Posted on November 21, 2017 at 5:24 pm

B +
Lowest Recommended Age: Middle School
Profanity: Mild language
Alcohol/ Drugs: Drinking, drunkenness
Violence/ Scariness: Ghosts, some scary surprises, child labor and abuse
Diversity Issues: None
Date Released to Theaters: November 22, 2017

Copyright 2017 Bleeker Street
Charles Dickens’ A Christmas Carol is as much a part of the holiday as Santa Claus and decorating the tree. It was written in just six weeks and the entire first printing was sold out in five days. There are innumerable performance versions, plays, audio, and movies, even operas. It has not just become a part of Christmas celebrations; it has influenced them as well, as we see from “The Man Who Invented Christmas,” based on the best-selling book by Les Sanford.

The story is so deeply embedded in our culture that it is difficult to recognize how revolutionary it is. The idea of time travel was considered an enormous innovation in Mark Twain’s A Connecticut Yankee in King Arthur’s Court, published more than 40 years later, but Dickens had Scrooge go back in time to see his past. It is based on the idea that a man could change and would want to change based on an honest look at his childhood trauma and choices made over the years, half a century before Freud. “The Man Who Invented Christmas” gives us a sometimes light-hearted but always warm-hearted look at the man who created Ebenezer Scrooge and the Ghosts of Christmas Past, Present, and Future. We see how the story came together based on what Dickens saw and felt and how writing the story helped him to understand and reconcile his own past.

Dickens (Dan Stevens of “Downton Abbey” and “Beauty and the Beast”) is one of the most critically acclaimed and popular authors in the world, touring America to cheering audiences. Or he was, until he had three flops in a row, just as bills are mounting for renovations on his house, his wife tells him their fifth child is on the way, and his charming but feckless and irresponsible parents arrive for a visit. He desperately needs money, but worries that he is completely out of ideas. His hand remains poised over the paper, its only mark a blob of ink that drops from the feather pen to reproach him because no words are appearing.

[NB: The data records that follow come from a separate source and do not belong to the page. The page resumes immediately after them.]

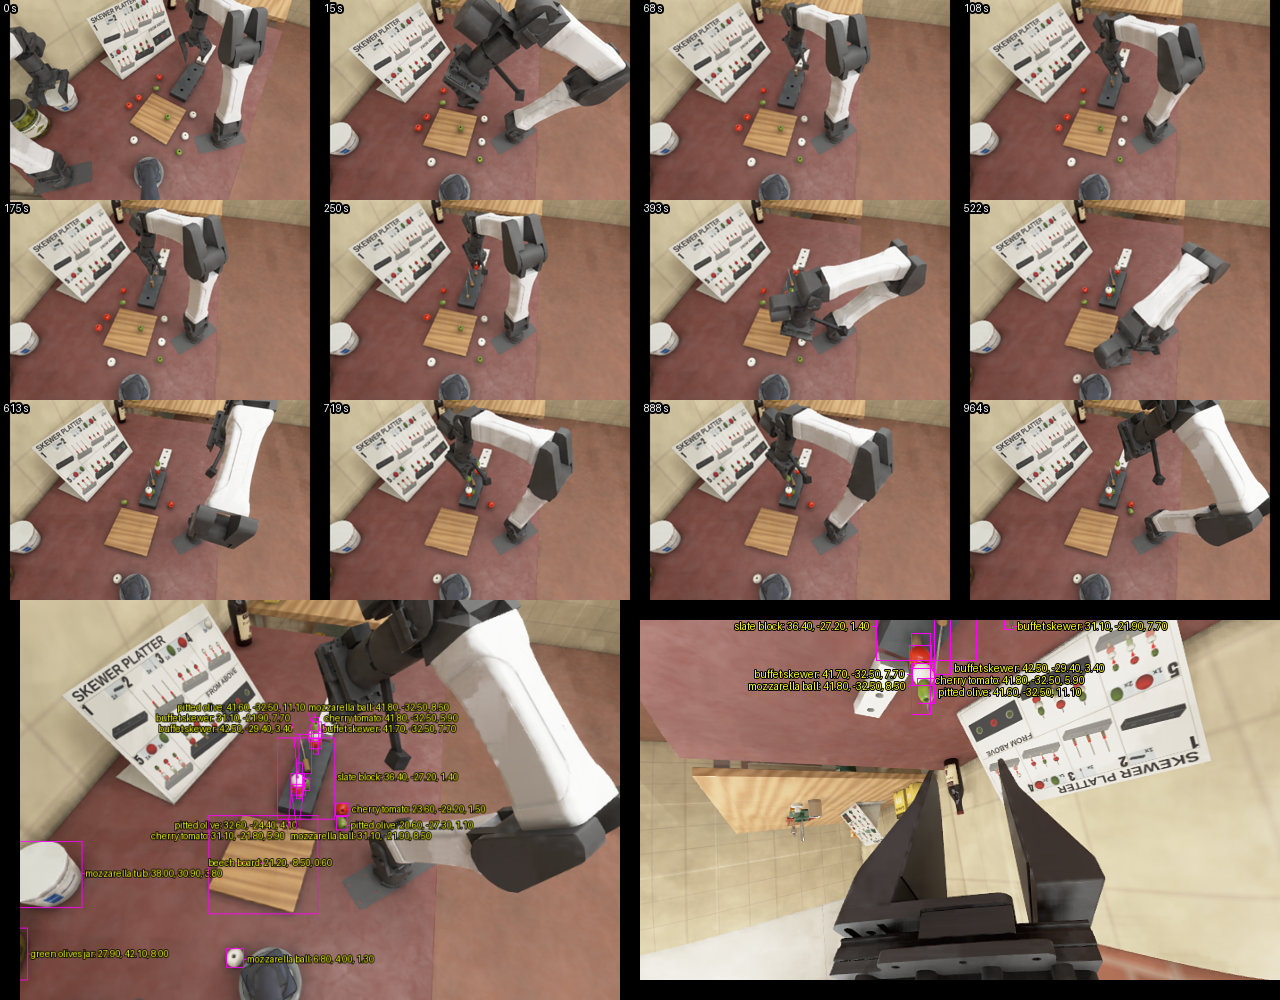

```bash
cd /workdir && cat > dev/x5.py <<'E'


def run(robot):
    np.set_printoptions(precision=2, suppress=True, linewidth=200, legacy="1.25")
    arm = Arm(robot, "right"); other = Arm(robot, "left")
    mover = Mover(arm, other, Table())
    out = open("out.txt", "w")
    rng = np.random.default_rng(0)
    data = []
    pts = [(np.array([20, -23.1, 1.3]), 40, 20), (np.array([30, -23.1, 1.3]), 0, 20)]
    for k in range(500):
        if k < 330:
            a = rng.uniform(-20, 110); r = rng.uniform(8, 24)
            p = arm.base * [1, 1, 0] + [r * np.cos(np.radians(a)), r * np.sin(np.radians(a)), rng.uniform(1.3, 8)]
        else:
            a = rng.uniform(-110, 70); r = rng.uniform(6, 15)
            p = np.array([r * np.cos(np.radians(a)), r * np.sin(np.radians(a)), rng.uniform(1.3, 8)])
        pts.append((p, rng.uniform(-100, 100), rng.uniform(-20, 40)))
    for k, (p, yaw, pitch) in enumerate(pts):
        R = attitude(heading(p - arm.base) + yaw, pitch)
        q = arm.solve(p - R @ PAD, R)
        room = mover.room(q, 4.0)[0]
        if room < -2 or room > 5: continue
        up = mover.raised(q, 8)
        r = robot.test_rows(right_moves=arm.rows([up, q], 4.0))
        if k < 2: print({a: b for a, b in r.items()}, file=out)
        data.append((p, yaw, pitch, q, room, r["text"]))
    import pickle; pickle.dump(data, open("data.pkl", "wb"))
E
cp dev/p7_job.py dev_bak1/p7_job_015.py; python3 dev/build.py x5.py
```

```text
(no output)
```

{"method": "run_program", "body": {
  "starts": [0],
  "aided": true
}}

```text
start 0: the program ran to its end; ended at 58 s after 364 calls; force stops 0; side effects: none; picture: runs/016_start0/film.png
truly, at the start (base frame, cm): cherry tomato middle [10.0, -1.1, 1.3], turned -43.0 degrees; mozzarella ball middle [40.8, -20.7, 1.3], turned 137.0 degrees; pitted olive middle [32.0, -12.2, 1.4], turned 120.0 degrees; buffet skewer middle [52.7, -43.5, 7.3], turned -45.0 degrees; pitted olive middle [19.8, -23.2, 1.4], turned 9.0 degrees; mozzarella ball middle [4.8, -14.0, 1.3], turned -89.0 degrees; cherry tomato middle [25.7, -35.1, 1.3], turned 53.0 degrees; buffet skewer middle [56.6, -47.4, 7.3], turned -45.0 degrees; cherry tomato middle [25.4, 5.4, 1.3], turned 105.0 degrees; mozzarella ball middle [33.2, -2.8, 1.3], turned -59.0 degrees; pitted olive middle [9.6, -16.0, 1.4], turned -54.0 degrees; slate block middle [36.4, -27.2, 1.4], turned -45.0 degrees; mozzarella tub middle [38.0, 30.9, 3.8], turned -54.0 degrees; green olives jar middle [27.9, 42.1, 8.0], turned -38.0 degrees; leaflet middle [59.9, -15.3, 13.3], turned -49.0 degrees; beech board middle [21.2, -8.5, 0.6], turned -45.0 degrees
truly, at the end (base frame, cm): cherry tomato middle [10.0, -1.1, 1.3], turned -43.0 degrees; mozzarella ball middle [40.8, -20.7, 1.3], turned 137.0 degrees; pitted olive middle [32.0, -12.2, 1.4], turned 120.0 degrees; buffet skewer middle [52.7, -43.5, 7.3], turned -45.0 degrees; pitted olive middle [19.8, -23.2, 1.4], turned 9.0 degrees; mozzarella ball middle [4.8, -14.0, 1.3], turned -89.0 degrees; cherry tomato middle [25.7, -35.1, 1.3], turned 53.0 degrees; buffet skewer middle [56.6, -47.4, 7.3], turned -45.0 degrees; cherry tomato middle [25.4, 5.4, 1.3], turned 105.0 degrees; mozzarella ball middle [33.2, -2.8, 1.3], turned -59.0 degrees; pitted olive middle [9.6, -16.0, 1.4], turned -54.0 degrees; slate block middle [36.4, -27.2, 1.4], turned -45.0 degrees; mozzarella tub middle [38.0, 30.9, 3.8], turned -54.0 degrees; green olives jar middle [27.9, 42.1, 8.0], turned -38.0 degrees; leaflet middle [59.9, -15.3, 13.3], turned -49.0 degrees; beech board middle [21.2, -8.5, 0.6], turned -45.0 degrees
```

It is always difficult to portray the work of a writer because it is all internal and you run the risk of boring the audience with scenes of someone sitting at a desk. Director Bharat Nalluri, working from a script by Susan Coyne, wisely takes our hero out into the world and we have the pleasure of seeing the hyper-alertness artists bring to the world. Whether it is jotting down the name of the waiter (Marley), eavesdropping on the new maid telling ghost stories to his children, watching his young nephew, whose leg is in a brace, or listening to complaints about the poor from a wealthy man exiting the theater, Dickens is constantly creating his characters from life. And when he conjures them up, he makes them real for himself before he makes them real to the reader. Christopher Plummer first appears as a lone mourner at a burial, sharply reminding the clergyman that he isn’t paying by the hour so there’s no reason to drag out his remarks. And then he reappears in Dickens’ wonderfully vivid imagination as Scrooge.

This is not the gritty, grimy Victorian world we have seen in many films, including those based on Dickens’ books. Nalluri echoes the magic lantern shows Dickens’ father enchanted him with as a child in the glowing colors of wintry London. As he did in “Miss Pettigrew Lives for a Day,” he shows a deft skill in moving a large, colorful cast in and out of the story, maintaining a slightly heightened, romantic, but still grounded tone. Stevens holds the center together ably, often on the edge of being frantic but with a joy in storytelling. One especially sweet scene has him delighting his children with the same imagination that continues to thrill audiences and makes this lightly fictionalized peek at him filled with charm and delight.

Parents should know that this movie includes some mild language, mention of pregnancy, drinking and drunkenness, and some child labor and abuse and bullying.

Family discussion: What people and situations around you can inspire your stories? Why did he change his mind about his father? Whose burden can you lighten?

If you like this, try: the many films of the story, especially the Muppet, Mr. Magoo, Alastair Sim, and MGM versions.